Машина стояла тихая, неподвижная и немного похожая на добродушного приблудного пса, готового услужить неизвестному еще хозяину. Вместо всяких речей хозяину открыли дверцу, он ловко соскользнул с костылей на сиденье машины, успев нажать кнопки на своих крепящих аппаратах, отчего колени согнулись.
— Как вы его сюда доставили? — спросил он.
— Проще простого. Спустили с небес.
— Его можно завести?
— Заводи.
Оп завел мотор и выключил. Взялся за костыли, выбрался из кабины и обошел вокруг «Москвича», благодарно пожимая всем руки.
— Номера еще нет, конечно, — сказал Леня Кранец. — Но ты положись на нас. Два-три дня — и будет полный морской порядок. И с номером, и с прочим.
— Он верно говорит, — подтвердил капитан-директор и повернулся к главному врачу: — Ему не вредно управлять машиной?
— Такой конфеткой? Это подъем тонуса. Это активизация нервных процессов! — с удовольствием глядя на машину и немного краснея, сказал Вялов. — Мы не будем возражать… В гараже, правда, нет места… — Он развел руками.
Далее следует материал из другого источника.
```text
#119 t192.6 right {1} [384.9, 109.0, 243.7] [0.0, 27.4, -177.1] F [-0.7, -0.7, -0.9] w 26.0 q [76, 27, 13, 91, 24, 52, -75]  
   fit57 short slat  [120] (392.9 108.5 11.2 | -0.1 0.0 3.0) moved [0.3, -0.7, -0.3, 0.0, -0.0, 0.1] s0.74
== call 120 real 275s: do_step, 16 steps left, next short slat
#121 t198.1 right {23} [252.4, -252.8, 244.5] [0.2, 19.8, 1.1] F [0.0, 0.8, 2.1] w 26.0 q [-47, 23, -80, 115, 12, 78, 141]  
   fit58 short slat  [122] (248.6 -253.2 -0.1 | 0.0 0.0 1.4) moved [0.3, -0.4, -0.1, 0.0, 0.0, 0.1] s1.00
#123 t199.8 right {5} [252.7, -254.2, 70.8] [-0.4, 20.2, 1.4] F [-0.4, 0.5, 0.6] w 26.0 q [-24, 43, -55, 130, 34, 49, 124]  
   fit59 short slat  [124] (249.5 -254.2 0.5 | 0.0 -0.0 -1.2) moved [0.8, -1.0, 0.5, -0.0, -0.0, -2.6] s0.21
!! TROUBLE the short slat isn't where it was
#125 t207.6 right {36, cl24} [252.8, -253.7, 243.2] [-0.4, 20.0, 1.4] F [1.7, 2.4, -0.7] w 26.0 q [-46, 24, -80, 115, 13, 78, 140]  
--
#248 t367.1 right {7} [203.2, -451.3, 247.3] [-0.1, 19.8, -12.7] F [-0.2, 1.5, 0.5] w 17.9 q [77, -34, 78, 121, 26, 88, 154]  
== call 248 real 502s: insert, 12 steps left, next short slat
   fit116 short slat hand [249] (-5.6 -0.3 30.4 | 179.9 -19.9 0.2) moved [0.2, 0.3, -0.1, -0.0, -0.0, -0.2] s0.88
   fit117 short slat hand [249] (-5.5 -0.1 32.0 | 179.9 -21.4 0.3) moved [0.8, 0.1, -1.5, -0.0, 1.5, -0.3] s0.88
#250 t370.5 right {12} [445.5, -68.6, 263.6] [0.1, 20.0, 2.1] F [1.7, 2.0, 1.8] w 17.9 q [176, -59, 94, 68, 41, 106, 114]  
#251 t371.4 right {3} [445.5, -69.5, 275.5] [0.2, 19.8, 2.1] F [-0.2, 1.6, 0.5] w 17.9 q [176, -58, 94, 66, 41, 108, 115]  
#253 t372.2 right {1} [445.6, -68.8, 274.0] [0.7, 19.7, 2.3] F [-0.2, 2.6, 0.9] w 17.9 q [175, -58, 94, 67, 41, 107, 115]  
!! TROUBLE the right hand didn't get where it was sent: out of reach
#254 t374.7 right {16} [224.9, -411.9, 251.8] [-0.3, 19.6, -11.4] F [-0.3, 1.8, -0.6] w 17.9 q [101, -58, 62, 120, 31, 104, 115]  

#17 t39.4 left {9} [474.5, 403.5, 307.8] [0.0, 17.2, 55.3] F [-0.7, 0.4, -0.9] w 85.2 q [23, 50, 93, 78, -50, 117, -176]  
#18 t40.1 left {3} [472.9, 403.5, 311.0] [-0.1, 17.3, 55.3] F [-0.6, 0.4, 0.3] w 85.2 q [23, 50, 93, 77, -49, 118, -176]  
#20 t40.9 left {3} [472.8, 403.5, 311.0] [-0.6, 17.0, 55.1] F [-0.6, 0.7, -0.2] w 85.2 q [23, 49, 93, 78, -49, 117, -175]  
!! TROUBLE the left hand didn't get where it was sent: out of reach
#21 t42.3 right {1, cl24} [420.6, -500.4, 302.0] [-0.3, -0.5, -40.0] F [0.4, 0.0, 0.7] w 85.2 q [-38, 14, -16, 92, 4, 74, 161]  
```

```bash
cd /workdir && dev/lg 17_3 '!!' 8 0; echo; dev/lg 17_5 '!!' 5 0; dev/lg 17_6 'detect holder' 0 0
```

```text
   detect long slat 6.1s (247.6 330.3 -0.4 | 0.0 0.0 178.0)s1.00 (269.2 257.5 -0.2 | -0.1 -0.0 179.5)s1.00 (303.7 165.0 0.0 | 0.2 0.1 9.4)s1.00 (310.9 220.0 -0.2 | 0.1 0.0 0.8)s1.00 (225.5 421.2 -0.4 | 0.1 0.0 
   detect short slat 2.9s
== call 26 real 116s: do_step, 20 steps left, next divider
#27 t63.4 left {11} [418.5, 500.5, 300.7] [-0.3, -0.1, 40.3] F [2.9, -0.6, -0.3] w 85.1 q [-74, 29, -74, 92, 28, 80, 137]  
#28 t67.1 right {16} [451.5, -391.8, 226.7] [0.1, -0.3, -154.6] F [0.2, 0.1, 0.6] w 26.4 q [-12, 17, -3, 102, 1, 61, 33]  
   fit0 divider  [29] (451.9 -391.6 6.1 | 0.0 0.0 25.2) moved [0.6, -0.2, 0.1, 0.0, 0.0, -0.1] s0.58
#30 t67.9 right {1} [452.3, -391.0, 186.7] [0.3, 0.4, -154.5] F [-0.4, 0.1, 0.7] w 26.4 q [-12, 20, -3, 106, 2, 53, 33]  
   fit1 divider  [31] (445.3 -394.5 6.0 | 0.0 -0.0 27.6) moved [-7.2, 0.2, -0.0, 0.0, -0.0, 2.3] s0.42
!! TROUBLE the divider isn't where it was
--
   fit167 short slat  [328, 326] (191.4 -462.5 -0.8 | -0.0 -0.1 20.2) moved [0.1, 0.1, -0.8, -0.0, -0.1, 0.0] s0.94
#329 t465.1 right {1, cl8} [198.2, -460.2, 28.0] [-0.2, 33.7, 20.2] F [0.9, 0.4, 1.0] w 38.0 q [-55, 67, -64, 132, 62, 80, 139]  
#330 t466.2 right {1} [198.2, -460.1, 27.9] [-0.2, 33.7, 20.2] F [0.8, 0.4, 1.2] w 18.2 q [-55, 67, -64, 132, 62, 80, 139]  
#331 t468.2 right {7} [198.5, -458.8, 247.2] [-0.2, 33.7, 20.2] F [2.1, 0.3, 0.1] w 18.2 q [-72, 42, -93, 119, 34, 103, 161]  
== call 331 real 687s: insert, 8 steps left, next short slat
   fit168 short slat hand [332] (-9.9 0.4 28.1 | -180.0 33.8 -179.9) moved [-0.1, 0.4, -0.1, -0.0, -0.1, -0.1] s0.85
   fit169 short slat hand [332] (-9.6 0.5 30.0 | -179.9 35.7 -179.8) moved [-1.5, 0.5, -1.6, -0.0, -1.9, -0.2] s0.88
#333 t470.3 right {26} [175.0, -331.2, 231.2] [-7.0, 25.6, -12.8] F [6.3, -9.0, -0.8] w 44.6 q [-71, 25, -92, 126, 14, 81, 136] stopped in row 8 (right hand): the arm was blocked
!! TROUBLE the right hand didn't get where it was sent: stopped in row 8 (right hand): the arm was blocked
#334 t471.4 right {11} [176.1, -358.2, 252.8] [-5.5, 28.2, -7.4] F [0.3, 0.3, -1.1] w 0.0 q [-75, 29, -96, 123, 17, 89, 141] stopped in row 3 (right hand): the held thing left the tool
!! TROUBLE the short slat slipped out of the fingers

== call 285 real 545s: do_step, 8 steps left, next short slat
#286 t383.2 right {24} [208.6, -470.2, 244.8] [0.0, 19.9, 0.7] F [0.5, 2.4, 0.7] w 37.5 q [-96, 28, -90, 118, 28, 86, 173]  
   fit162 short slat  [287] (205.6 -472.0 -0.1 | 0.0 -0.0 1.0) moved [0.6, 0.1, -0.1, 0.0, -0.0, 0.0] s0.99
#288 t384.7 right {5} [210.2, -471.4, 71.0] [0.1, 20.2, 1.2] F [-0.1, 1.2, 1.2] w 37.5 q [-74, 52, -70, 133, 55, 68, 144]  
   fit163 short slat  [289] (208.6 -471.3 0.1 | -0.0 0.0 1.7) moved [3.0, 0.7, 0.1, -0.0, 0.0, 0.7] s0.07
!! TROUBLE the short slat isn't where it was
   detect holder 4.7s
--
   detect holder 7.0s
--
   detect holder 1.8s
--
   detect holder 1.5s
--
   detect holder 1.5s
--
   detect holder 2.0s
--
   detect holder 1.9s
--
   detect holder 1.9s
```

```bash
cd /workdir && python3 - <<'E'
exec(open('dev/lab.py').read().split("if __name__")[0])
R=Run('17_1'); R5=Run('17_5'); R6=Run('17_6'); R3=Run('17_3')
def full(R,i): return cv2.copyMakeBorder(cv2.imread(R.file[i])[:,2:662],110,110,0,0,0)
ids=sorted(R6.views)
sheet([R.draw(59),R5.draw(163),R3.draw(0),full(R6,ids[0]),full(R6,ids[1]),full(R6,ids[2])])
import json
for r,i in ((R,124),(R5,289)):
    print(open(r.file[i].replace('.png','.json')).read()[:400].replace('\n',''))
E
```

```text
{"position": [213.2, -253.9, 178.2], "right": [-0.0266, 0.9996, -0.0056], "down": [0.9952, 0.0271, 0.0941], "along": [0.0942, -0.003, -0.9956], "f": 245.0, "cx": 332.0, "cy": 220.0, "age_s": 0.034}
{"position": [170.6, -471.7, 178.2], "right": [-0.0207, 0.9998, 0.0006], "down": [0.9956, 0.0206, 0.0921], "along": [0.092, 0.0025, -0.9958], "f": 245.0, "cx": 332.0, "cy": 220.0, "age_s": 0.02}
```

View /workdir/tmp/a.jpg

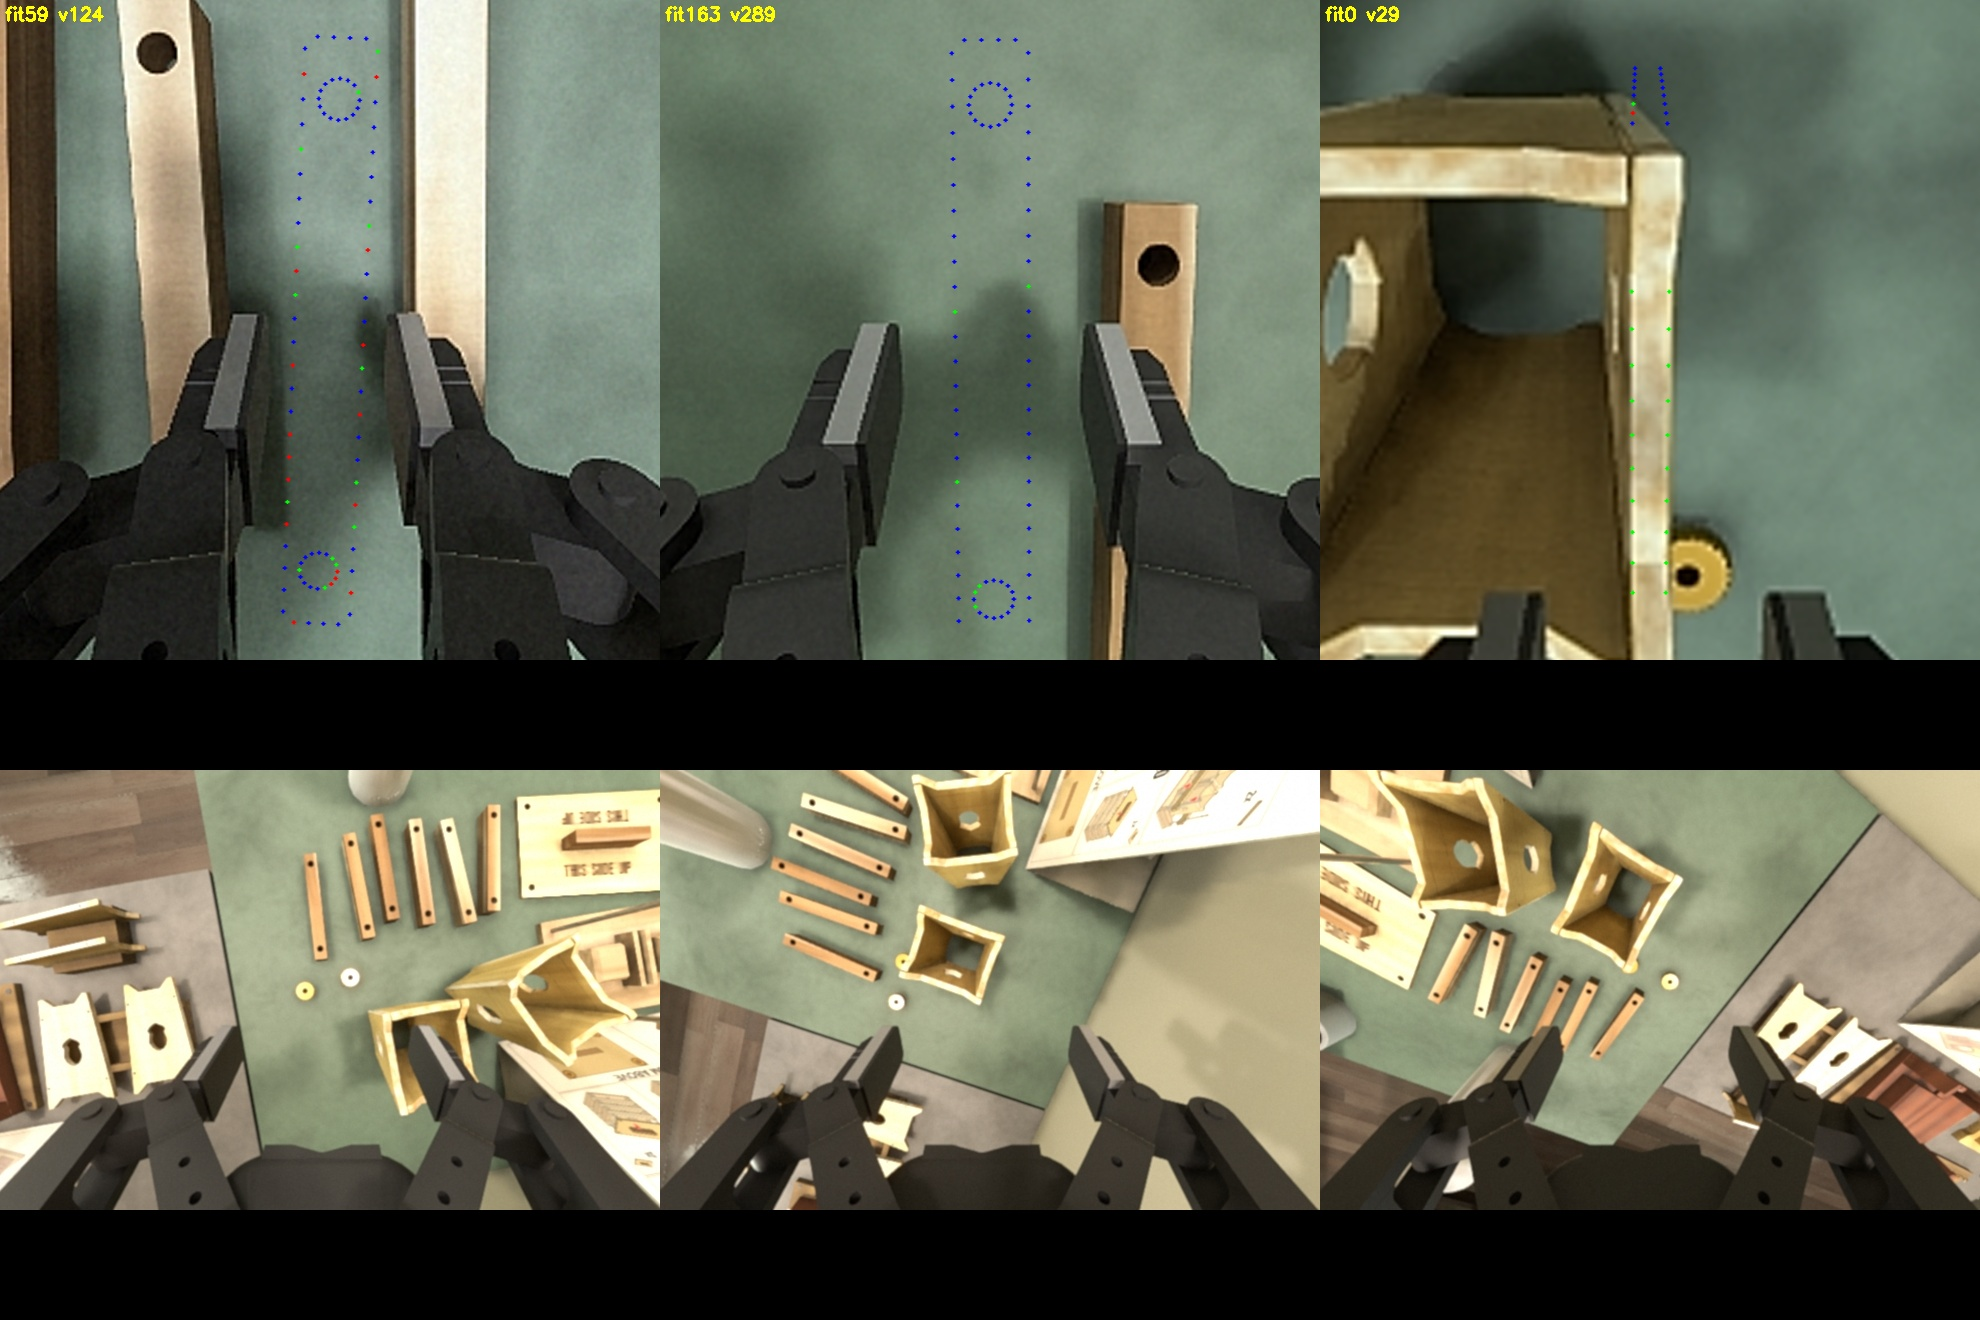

— Так постоит, — решил капитан-директор.
Вместо Медведева за руль сел Леня Кранец и отвел машину ближе к гаражу, под тополь, как указал Вялов. Все потянулись туда.
Олег Николаевич бодро шел на своих костылях с сосредоточенным видом. Брови его были сведены, отчего лоб казался надвинутым на глаза, верхняя губа важно и в то же время по-детски выступала над нижней. «Прощайте, прощайте, Олег Николаевич, на днях расстанемся», — вновь и вновь думала Ольга Николаевна.